External Cephalic Version at Term: Is a Tocolytic Necessary?

This prospective investigation evaluates the benefit of a beta-mimetic tocolytic for external cephalic version. From July 1, 1984 to May 15, 1987, 58 patients who had breech presentations between 37–41 weeksʼ gestation were considered for external cephalic version. The patients were randomly assigned to one of two groupstocolytic or no tocolytic. An ultrasound examination, serum alphafetoprotein (AFP), Kleihauer-Betke test, and nonstress test (NST) were performed before and after the attempt at version.
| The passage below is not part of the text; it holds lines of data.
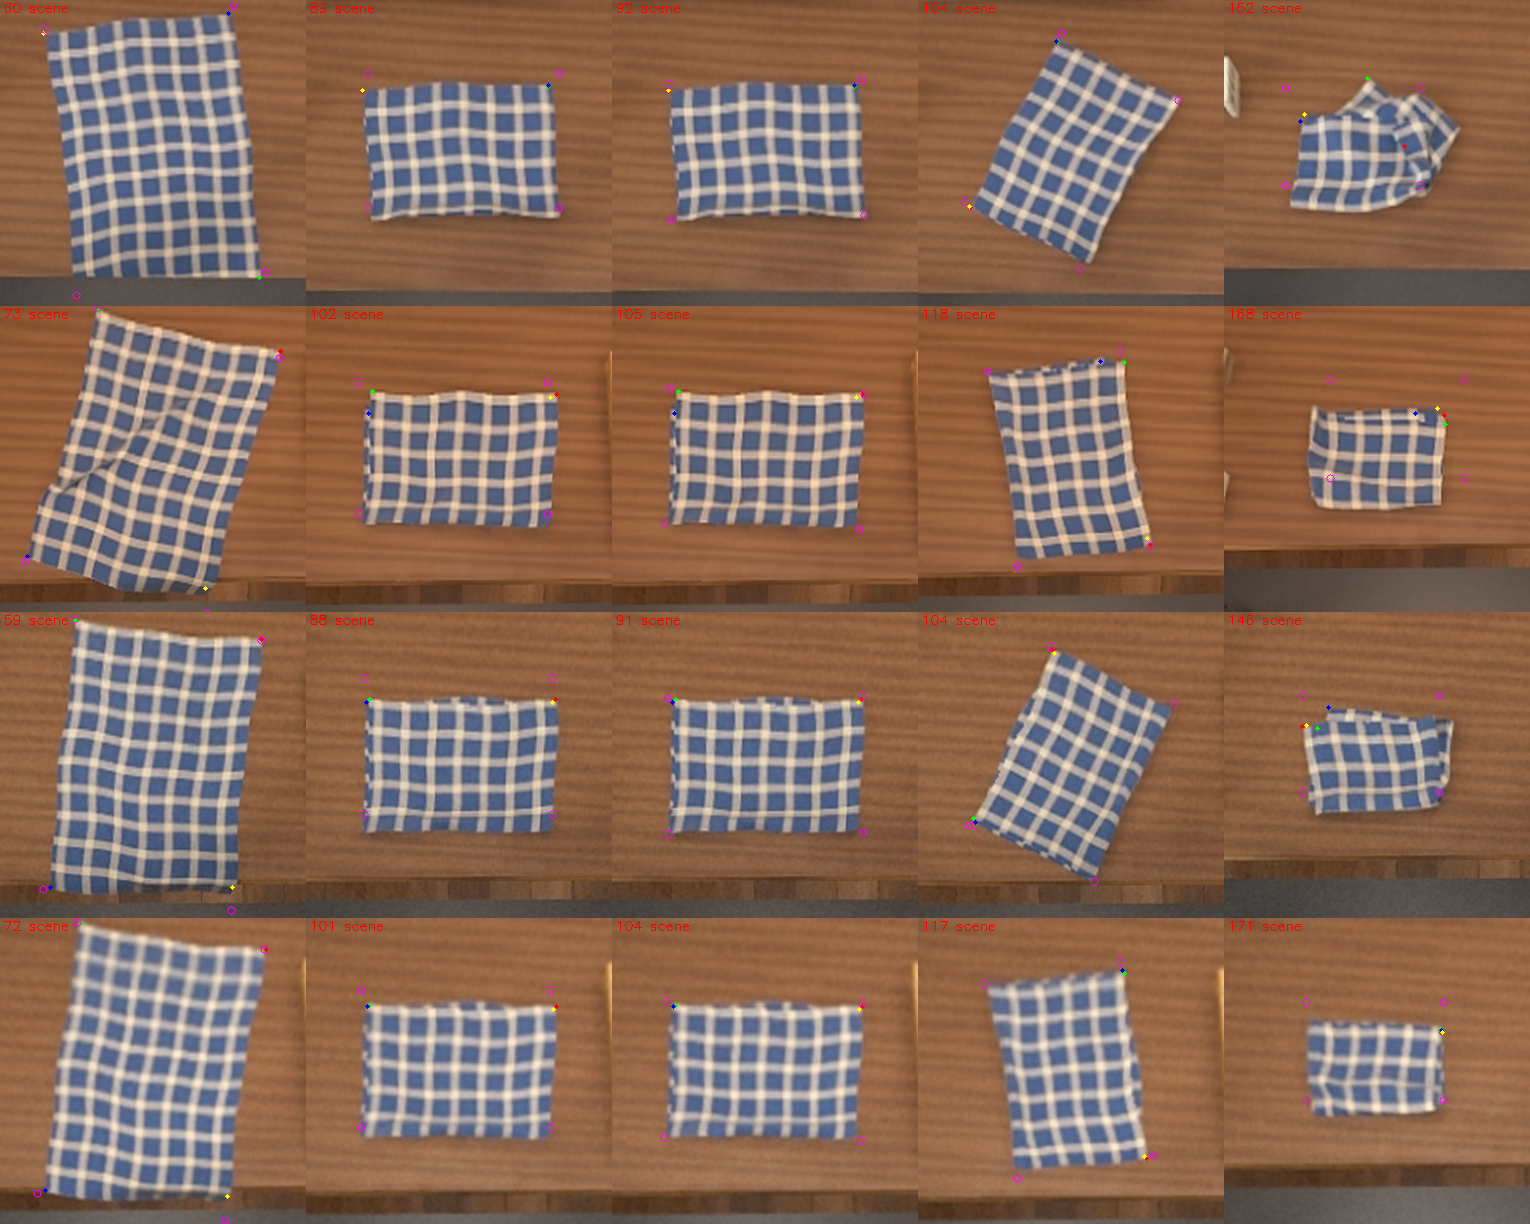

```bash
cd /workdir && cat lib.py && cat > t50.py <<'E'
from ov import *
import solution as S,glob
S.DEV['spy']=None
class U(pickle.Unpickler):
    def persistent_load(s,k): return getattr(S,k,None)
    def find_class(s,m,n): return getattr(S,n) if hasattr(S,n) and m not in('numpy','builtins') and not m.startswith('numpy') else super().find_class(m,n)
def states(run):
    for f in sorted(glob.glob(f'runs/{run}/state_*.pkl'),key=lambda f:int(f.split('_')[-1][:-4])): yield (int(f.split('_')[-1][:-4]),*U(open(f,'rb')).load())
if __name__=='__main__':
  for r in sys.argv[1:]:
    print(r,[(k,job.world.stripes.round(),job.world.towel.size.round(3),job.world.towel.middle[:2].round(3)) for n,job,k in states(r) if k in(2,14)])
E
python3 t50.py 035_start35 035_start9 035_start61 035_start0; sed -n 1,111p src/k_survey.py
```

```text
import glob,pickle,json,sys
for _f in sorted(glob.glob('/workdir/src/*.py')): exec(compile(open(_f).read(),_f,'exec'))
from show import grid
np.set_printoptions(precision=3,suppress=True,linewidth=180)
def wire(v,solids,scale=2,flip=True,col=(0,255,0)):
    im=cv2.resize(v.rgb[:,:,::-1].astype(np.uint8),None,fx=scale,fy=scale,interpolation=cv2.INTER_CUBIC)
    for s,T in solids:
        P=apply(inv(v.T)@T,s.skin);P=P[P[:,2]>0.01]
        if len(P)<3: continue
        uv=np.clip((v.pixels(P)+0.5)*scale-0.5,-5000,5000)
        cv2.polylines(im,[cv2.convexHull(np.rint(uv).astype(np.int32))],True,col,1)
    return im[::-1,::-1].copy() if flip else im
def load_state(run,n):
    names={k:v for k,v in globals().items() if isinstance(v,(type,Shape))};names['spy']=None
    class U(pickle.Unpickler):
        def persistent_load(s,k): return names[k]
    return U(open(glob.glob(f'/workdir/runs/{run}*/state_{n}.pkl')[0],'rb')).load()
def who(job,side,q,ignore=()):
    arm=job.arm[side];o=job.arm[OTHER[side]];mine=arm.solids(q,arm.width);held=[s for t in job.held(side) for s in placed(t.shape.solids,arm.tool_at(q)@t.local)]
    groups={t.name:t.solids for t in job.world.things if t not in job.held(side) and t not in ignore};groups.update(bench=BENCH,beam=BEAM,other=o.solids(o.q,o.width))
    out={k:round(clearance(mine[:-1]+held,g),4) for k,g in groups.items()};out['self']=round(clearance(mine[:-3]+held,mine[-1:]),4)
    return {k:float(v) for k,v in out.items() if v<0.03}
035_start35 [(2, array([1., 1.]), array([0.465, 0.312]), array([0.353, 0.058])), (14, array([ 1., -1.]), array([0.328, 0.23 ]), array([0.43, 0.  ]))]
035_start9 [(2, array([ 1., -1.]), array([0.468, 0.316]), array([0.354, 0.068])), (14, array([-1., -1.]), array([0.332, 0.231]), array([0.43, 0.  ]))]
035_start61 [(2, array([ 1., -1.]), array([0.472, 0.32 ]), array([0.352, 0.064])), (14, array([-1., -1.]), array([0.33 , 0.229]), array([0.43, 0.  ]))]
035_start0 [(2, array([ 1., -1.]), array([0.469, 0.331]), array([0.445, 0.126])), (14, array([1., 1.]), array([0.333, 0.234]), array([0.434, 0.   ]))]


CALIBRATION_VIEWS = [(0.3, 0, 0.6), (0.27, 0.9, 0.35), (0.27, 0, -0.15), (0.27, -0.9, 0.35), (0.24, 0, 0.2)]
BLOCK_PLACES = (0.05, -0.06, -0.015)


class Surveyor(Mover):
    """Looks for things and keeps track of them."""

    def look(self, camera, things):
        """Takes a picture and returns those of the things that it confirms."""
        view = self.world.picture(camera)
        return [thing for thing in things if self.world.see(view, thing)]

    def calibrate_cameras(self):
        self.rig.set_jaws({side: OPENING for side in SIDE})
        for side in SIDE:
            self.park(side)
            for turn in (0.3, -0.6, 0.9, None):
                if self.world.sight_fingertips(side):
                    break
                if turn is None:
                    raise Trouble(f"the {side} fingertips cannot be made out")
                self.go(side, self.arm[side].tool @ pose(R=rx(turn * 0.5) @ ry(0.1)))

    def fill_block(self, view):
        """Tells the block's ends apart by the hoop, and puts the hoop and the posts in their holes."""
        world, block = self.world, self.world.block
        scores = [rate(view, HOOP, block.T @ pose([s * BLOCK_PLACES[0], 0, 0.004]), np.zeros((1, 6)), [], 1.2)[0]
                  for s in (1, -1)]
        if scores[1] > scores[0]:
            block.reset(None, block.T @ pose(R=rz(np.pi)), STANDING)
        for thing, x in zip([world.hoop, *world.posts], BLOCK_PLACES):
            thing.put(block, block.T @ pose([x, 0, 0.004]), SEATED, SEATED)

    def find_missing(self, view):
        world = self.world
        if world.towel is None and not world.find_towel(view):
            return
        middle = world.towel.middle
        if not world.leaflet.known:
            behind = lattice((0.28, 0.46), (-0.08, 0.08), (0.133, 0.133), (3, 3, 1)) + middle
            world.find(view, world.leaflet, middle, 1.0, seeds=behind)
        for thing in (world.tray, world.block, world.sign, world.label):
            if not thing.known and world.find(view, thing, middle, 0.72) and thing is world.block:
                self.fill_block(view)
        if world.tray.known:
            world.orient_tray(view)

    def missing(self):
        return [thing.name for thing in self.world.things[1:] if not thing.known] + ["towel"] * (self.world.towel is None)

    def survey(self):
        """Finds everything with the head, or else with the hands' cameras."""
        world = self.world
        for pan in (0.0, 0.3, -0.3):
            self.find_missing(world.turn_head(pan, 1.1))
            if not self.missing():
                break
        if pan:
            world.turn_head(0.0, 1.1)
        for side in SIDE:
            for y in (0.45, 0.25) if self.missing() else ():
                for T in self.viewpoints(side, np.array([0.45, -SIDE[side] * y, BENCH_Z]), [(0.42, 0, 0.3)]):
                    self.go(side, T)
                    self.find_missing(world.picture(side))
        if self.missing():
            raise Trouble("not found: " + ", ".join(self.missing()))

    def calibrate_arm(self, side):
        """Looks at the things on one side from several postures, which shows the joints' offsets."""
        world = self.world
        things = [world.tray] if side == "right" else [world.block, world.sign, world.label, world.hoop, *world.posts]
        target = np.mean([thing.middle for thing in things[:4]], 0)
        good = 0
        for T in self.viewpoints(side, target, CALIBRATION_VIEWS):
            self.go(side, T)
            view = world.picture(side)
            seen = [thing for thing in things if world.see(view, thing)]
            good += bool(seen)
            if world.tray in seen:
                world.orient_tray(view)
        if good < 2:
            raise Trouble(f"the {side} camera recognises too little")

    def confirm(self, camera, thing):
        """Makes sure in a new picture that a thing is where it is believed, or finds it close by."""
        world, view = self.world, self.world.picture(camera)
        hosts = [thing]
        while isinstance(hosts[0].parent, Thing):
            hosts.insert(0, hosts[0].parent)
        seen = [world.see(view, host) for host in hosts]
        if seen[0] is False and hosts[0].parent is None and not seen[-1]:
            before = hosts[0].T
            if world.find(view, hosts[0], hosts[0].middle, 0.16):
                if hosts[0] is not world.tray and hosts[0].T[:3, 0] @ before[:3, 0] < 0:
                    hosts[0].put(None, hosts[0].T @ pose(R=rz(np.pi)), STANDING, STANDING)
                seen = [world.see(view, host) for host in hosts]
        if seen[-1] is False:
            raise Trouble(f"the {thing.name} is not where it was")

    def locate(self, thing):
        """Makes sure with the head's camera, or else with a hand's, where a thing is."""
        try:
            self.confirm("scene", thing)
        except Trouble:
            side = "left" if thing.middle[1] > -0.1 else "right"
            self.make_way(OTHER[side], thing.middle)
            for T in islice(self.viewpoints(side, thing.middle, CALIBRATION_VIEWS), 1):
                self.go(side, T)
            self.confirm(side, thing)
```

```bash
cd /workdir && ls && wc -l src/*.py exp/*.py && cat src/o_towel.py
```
A version was not attempted if there was evidence of intrauterine growth retardation (IUGR), oligohydramnios, or a nonreactive NST. Patients in the tocolytic group received 200 μg/minute of ritodrine hydrochloride for 20 minutes via continuous intravenous infusion before a version was attempted. Twenty of the 30 patients (66.7%) in the tocolytic group and 19 of the 28 patients (67.8%) in the no-tocolytic group had successful versions, a nonsignificant difference. The nine patients with unsuccessful version attempts in the group without a tocolytic then received intravenous ritodrine and underwent a second attempt. Only one of these nine attempts was successful. There were no serious maternal or fetal complications associated with the attempts at version. In our patient population, use of a tocolytic did not significantly increase the probability of a successful version.